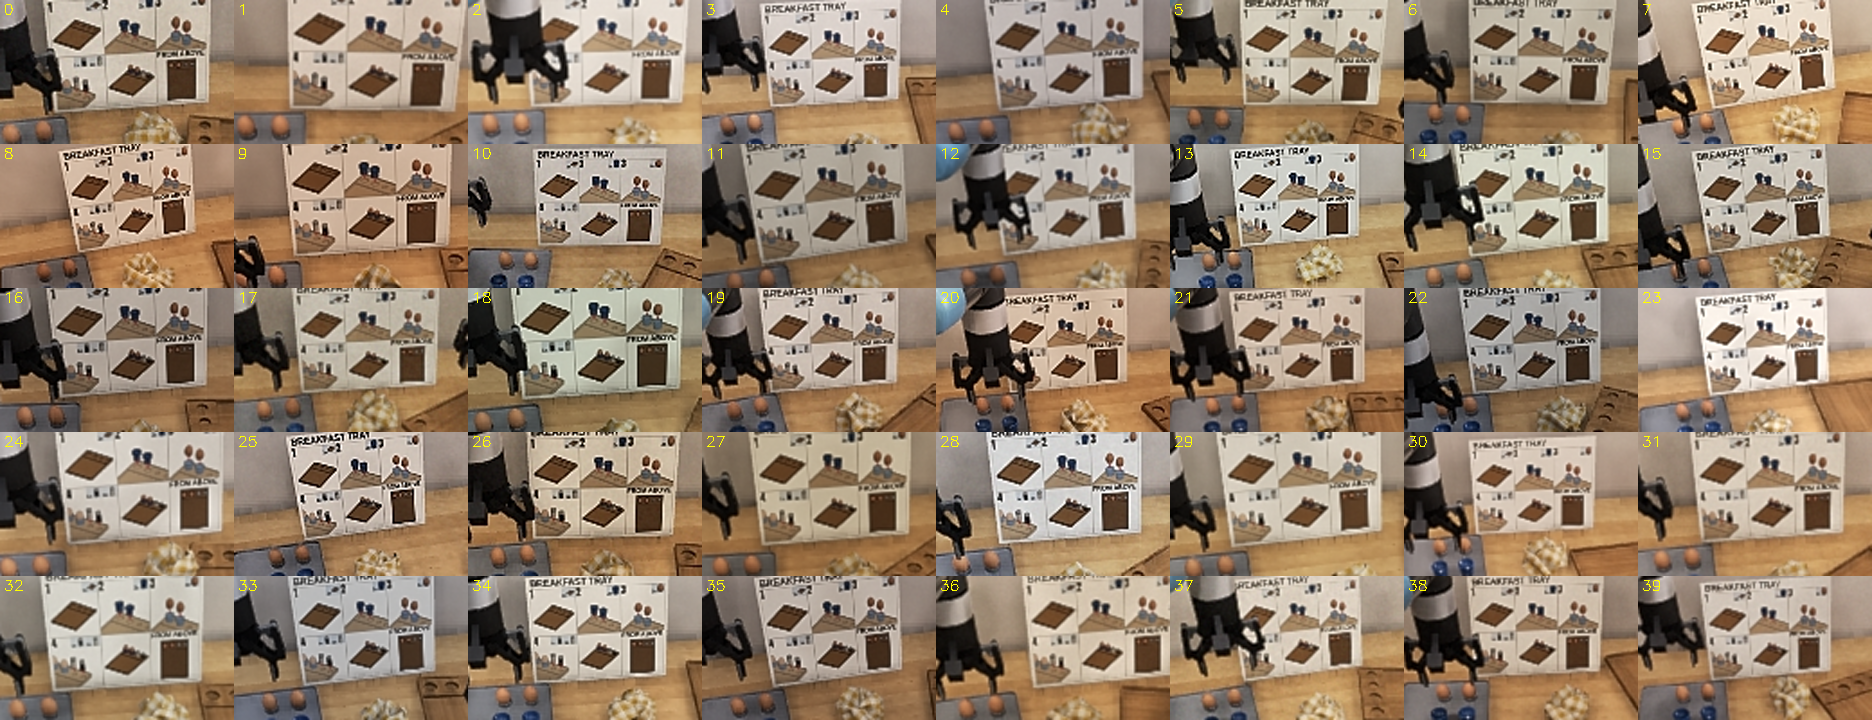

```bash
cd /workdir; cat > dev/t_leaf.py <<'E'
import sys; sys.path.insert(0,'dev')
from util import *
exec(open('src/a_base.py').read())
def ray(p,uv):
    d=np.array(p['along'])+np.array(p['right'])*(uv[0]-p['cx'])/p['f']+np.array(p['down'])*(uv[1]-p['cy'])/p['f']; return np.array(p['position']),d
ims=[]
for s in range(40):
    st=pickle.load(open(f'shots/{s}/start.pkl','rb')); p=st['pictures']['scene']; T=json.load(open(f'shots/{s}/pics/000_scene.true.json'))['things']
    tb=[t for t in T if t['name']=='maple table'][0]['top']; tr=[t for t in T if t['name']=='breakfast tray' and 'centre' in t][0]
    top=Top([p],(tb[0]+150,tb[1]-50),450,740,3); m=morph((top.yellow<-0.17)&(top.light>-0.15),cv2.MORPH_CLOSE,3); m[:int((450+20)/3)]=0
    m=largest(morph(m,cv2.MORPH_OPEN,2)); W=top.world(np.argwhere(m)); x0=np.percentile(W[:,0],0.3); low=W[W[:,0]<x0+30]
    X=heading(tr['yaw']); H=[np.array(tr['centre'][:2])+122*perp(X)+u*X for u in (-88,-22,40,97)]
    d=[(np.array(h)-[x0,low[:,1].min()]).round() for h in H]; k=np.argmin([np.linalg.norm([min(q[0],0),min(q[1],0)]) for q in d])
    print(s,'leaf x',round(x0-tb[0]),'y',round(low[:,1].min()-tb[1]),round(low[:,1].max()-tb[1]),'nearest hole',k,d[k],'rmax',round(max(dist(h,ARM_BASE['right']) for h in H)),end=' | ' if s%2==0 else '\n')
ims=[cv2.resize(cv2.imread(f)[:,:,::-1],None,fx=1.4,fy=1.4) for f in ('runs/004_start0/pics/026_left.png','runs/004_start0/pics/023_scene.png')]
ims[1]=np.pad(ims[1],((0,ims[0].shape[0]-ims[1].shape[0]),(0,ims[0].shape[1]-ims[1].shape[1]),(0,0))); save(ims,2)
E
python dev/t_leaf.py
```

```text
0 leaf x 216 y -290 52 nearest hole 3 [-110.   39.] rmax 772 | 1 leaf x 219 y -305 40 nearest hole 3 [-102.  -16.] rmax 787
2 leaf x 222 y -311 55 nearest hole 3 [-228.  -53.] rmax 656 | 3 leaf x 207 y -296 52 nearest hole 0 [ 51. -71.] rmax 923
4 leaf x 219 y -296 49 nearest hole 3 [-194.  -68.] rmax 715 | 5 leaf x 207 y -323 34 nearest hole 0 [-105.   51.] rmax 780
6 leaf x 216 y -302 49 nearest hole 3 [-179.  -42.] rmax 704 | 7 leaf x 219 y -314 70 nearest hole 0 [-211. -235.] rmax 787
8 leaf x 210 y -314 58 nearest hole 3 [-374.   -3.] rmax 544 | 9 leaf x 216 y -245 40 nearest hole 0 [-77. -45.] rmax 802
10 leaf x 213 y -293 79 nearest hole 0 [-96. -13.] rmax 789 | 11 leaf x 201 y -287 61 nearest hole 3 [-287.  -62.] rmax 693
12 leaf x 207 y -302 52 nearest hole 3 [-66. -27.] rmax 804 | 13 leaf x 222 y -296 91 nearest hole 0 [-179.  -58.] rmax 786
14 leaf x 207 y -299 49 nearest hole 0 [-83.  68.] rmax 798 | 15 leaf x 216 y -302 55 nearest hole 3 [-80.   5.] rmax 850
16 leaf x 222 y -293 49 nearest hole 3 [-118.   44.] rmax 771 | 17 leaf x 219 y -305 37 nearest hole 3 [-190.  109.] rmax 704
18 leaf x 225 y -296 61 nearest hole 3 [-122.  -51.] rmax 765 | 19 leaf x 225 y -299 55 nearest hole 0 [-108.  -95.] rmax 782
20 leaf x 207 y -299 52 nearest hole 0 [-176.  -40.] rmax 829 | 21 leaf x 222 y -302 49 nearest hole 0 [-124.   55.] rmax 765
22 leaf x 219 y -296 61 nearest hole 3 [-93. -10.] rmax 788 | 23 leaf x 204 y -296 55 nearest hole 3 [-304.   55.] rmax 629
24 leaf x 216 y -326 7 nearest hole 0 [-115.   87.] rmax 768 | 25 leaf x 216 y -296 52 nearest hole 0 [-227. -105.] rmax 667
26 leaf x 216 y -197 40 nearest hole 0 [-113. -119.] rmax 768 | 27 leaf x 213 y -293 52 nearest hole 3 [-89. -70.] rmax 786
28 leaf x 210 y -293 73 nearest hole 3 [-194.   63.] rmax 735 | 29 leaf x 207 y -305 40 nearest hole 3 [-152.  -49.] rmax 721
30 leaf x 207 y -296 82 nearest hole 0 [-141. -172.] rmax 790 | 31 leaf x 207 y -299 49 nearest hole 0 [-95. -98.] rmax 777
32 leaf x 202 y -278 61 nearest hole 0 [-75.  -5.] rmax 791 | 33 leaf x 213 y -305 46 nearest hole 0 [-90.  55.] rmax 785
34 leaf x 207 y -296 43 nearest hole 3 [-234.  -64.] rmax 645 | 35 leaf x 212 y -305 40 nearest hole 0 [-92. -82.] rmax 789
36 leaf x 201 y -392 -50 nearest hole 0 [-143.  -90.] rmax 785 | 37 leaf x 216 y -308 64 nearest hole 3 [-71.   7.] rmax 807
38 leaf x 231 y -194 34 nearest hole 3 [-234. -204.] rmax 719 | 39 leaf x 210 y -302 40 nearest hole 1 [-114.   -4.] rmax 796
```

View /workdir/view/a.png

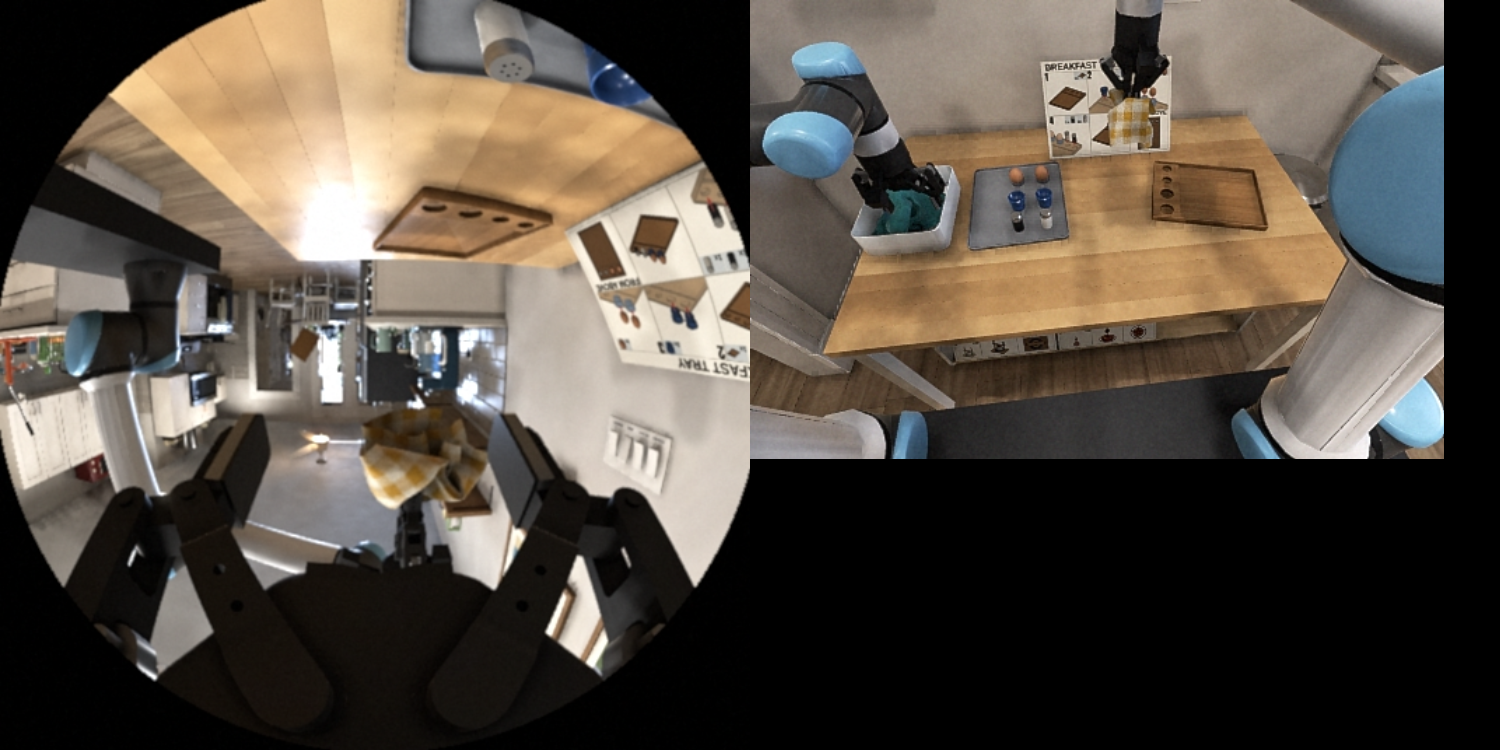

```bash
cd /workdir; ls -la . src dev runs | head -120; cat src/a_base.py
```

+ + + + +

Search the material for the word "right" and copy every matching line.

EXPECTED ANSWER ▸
    d=np.array(p['along'])+np.array(p['right'])*(uv[0]-p['cx'])/p['f']+np.array(p['down'])*(uv[1]-p['cy'])/p['f']; return np.array(p['position']),d
    print(s,'leaf x',round(x0-tb[0]),'y',round(low[:,1].min()-tb[1]),round(low[:,1].max()-tb[1]),'nearest hole',k,d[k],'rmax',round(max(dist(h,ARM_BASE['right']) for h in H)),end=' | ' if s%2==0 else '\n')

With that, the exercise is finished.